Bills Defense Gets Gashed, Lose to Chiefs 30-22

Bills Chiefs


For the past two years, one game has always been looked at as the one that got away for the Buffalo Bills, which put the Bills’ playoff hopes on life support. Both of those games were against the Kansas City Chiefs.

Now you can make it three years in a row.

Despite the rain, the Bills and Chiefs exchanged offensive fireworks, but the Bills ultimately lost to Kansas City, 30-22.

Buffalo quarterback Tyrod Taylor threw for a career-best 291 yards and 3 touchdowns, while Bills wide receiver Sammy Watkins had 6 catches for 158 yards and 2 touchdowns. Bills running back LeSean McCoy added in 101 all-purpose yards and a touchdown.

Chiefs quarterback Alex Smith was 19/30 for 255 yards and 2 touchdowns, Chiefs wide receiver Jeremy Maclin had 9 catches for 160 yards and a touchdown, and Chiefs running back Spencer Ware ran for 114 yards and a touchdown.

For Buffalo, it is two losses within six days, and suddenly going from the #6 seed to the #10 seed and now need help as the season goes on in order to make the playoffs.

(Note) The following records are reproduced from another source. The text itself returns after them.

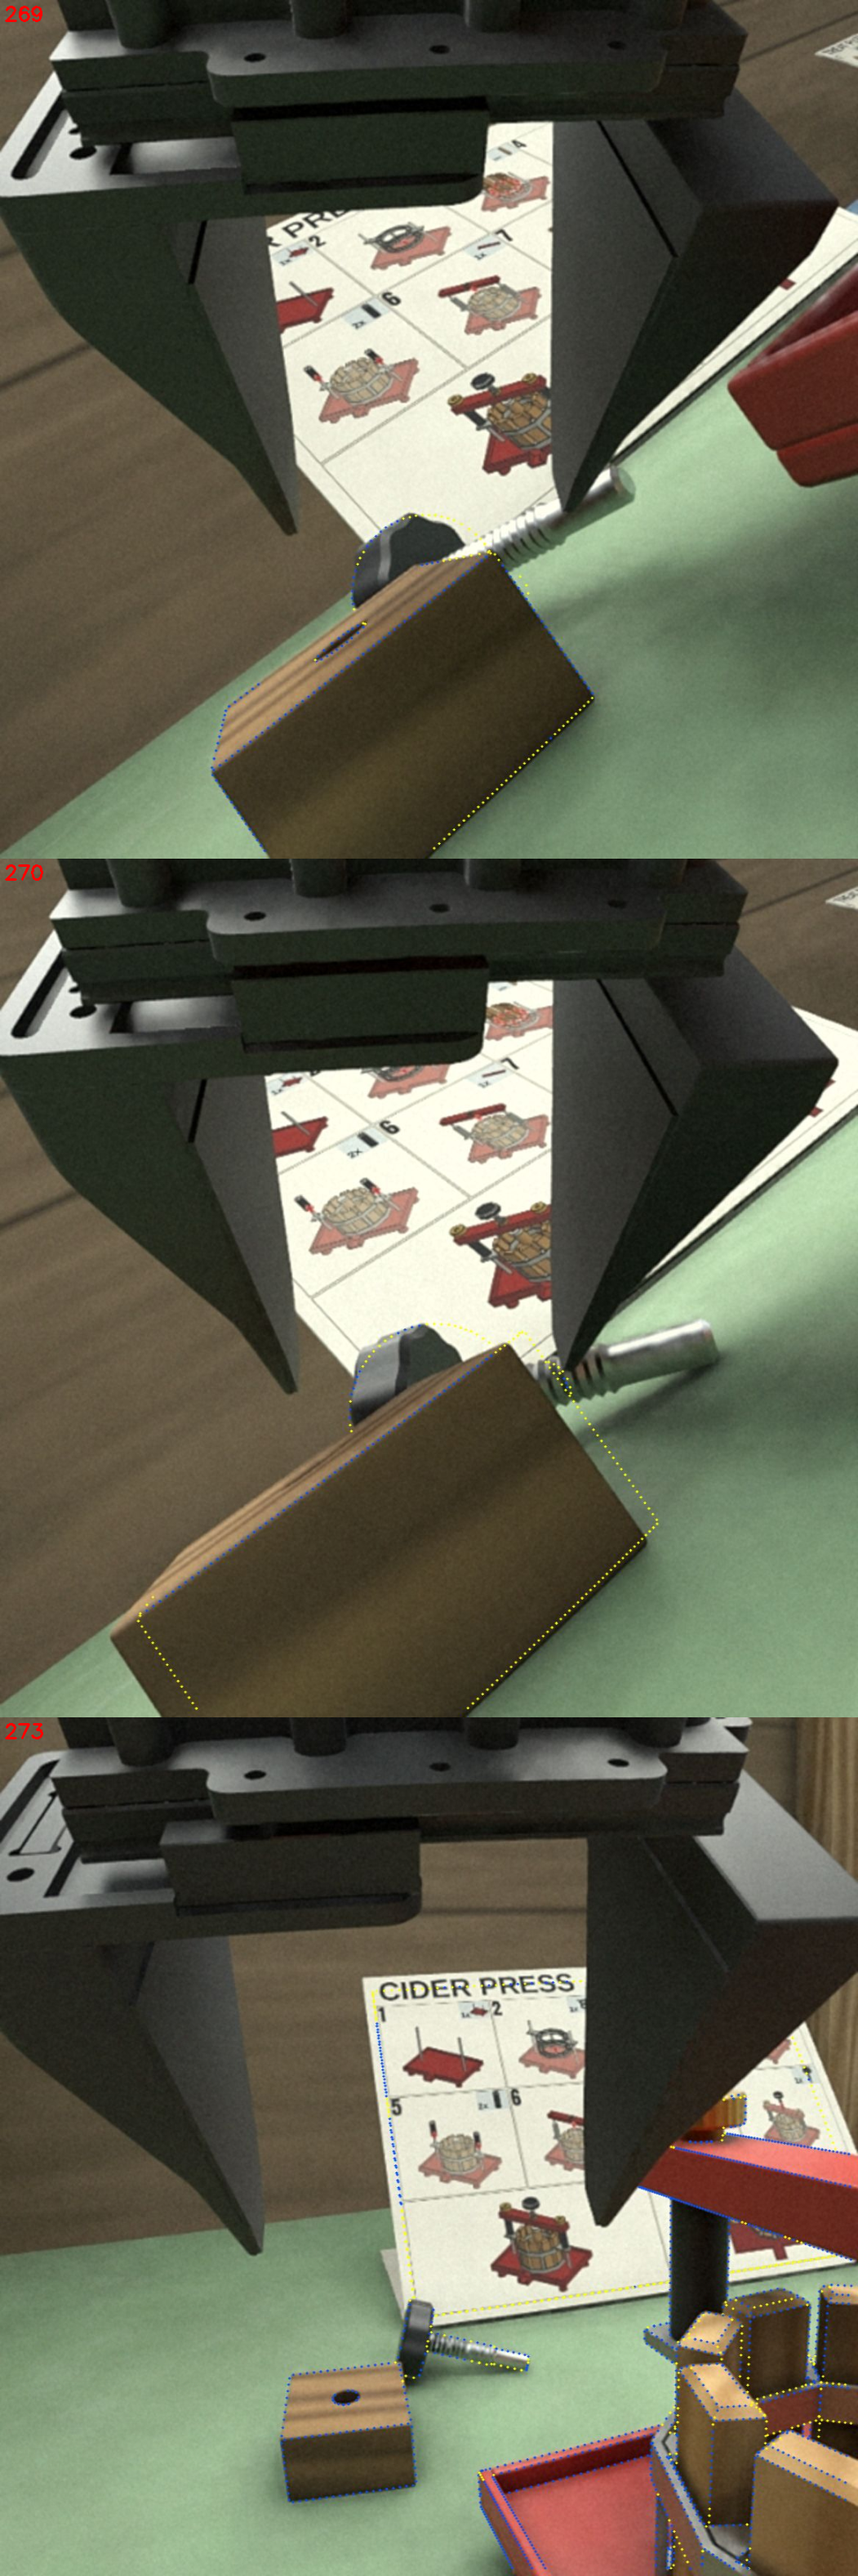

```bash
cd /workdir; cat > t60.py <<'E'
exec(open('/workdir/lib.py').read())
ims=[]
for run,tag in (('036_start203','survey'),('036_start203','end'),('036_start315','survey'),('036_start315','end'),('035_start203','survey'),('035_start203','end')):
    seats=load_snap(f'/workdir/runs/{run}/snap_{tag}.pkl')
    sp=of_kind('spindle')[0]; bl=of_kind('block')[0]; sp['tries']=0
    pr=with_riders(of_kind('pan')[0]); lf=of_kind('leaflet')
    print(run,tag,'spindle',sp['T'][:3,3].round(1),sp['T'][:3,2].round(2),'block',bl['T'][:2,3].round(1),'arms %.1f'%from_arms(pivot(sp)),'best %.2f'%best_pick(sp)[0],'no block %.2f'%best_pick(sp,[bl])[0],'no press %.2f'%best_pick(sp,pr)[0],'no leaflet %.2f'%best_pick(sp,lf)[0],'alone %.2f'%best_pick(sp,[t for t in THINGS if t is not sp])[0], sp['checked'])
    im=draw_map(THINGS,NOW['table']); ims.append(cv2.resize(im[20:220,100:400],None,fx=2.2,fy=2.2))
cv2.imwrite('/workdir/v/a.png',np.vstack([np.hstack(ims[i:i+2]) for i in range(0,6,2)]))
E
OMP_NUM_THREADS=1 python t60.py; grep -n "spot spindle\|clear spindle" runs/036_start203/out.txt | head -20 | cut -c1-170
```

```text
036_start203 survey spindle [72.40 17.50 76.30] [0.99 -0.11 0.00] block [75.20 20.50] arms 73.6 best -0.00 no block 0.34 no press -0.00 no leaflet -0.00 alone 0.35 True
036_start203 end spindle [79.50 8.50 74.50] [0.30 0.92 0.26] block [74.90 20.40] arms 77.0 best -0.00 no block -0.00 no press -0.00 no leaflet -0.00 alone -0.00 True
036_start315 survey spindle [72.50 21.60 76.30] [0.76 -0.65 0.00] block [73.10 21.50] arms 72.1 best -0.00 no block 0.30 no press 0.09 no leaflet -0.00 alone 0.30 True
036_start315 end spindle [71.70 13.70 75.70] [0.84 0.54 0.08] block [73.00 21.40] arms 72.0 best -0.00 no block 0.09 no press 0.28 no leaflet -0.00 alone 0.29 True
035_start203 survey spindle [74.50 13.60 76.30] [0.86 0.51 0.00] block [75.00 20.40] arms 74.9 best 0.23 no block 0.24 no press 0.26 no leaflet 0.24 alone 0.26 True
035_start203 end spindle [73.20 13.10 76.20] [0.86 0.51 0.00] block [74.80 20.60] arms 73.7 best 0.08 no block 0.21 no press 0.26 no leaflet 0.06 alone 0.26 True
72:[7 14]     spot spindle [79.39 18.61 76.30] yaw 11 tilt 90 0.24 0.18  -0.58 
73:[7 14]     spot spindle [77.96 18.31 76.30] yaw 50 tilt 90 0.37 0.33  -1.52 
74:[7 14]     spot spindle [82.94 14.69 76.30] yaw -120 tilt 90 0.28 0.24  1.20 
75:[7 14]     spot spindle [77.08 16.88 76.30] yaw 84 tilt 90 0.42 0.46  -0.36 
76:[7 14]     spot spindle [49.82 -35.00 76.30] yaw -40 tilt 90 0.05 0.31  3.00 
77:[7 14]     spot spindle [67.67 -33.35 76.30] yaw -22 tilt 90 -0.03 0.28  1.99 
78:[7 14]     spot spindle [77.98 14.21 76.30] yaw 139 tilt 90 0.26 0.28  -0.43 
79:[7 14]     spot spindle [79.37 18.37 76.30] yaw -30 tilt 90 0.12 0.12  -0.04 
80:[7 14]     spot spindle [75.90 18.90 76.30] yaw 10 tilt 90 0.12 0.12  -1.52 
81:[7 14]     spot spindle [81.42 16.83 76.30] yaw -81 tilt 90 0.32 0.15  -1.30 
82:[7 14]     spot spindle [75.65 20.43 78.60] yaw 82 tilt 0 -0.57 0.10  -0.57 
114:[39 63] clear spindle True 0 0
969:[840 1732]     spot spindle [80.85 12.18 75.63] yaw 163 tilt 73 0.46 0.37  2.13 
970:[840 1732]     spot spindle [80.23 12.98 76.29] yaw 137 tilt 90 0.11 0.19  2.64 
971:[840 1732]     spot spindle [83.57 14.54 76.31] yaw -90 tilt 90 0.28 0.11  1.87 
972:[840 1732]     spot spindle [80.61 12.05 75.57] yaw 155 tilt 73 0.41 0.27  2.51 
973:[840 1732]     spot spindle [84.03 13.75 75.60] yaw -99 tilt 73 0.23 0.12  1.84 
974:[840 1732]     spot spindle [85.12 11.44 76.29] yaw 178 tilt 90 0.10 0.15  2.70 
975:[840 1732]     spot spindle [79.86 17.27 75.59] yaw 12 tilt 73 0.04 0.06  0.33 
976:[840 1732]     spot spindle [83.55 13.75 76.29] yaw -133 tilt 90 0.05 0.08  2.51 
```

Here are some observations from this Bills loss to the Chiefs:

    • Watkins went off on the Kansas City cornerbacks Sean Smith and Marcus Peters. Watkins’ stat line of 6-158-2TD was in the first half. Yet, somehow, the Bills went back to forgetting they had Watkins and that Watkins was having a special day. How does this keep happening? Buffalo traded up for Watkins in 2014, yet don’t know how to constantly get him at least 10 targets. It shouldn’t matter how, but Watkins needs touches, he is a generational talent being wasted.

 

    • The Bills defense gave New England’s Tom Brady everything he could handle back on Monday night. Six days later, Smith gets to do what he wants? This defense is not consistent at all, and not just schematically. The Bills were scared of Smith’s mobility, with good reason. Smith ran for 35 yards and several key first downs. However, Smith ran when there were holes as well. The strangest part was Smith’s adjustment to attacking deep on Buffalo. Bills cornerback Ronald Darby finally had his humbling game, giving up 2 touchdowns. Buffalo didn’t take advantage of three passes that should have been intercepted, but also got lucky on a few deep misfires that were close. After their best defensive game of the season, Buffalo put up a dud on that side of the ball.

 

    • The injury to running back Karlos Williams may have altered play-calling. Buffalo likes to run with those two backs, and with Williams out, it caused the Bills to throw it more. Taylor didn’t have the same success as he did in the first half, and Watkins was targeted once, on a high pass. Buffalo can’t afford to throw it 40 times in a game, as they are not built for that.

 

    • Bills head coach Rex Ryan may want to have a chat with the guy who helps look at plays that should be challenged. There were two very blatant plays where Buffalo should have challenged the call and did not. Furthermore, Buffalo lost on the two challenges they DID use. Yes, Ryan deserves some blame, but it was mostly the coaches that are tasked with looking at replays who dropped the ball here. The first instance was when Smith hit Maclin on a deep ball that was a tad under-thrown. However, during the catch, the tip of the football is seen making contact with the ground on the replay. Buffalo did not challenge it, and Kansas City scored to make it 10-7 on the very next play. The second instance, was far worse. With just over two minutes left, Bills wide receiver Chris Hogan caught a pass on second down that was called incomplete. Hogan had caught the football, took two steps, ordered a pizza, took two MORE steps and was tackled. Yet, thanks to #badrefs an odd call, it was called incomplete (Seriously, they need to fix the rules of “What is a catch?”). However, more baffling was the fact that Ryan was not advised to challenge the obvious screw-up, again. Buffalo lost the ball on downs, and the game after that. Buffalo challenged the spot on the fourth down play because the game was on the line, not that it was a bad spot, Taylor lost the football one yard shy of the marker.

 

    • The Bills no longer control their destiny. Sitting in tenth place, the Bills need some teams to start losing games. Pittsburgh (6-5) is the best wild-card team, Kansas City (6-5) has the head to head, Oakland (5-6) and the Jets (6-5) have a better conference record, and the Houston Texans (6-5) are Buffalo’s next opponent. Buffalo still faces the Jets and Texans, but the Steelers and Chiefs are a legitimate problem.

 

    • The Bills need safety Aaron Williams back, and badly. The longer that backup Duke Williams has to cover tight ends, the worse it will get.

 

WHAT’S NEXT: Buffalo (5-6, 3-2 AFC East) gets a rare home game in the second half of the season, hosting the suddenly resurgent Houston Texans (6-5, 2-1 AFC South) on Sunday at Ralph Wilson Stadium.